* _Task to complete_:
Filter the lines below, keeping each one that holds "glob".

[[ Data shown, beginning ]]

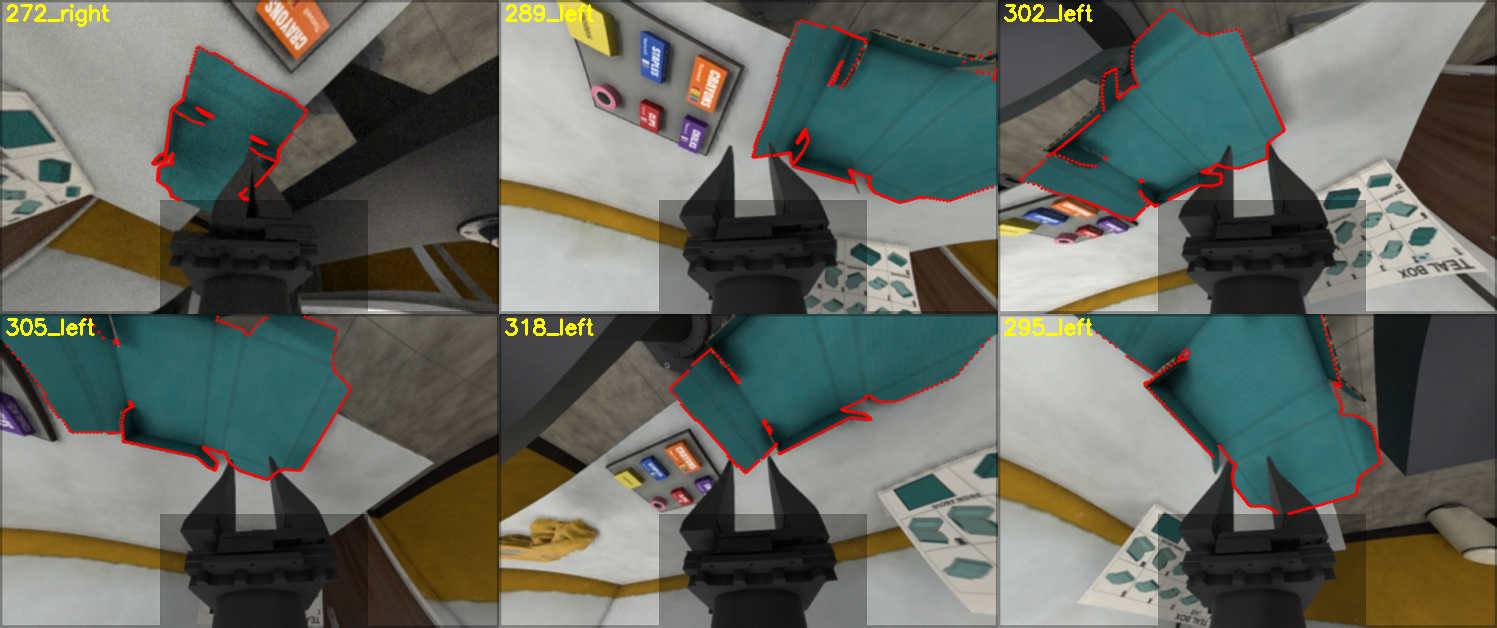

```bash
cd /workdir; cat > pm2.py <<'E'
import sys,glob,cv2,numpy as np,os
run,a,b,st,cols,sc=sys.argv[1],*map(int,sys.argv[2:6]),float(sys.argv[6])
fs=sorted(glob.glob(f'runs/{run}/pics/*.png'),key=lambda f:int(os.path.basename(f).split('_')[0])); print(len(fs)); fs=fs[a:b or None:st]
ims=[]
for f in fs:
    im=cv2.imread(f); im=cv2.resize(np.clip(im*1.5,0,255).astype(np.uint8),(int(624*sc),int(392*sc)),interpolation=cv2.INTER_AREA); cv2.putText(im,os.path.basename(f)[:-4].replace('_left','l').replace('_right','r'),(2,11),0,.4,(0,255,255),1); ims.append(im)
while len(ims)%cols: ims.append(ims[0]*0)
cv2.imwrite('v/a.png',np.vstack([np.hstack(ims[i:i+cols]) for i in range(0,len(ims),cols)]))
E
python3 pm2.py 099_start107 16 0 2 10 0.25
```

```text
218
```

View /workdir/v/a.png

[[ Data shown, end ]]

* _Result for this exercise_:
import sys,glob,cv2,numpy as np,os
fs=sorted(glob.glob(f'runs/{run}/pics/*.png'),key=lambda f:int(os.path.basename(f).split('_')[0])); print(len(fs)); fs=fs[a:b or None:st]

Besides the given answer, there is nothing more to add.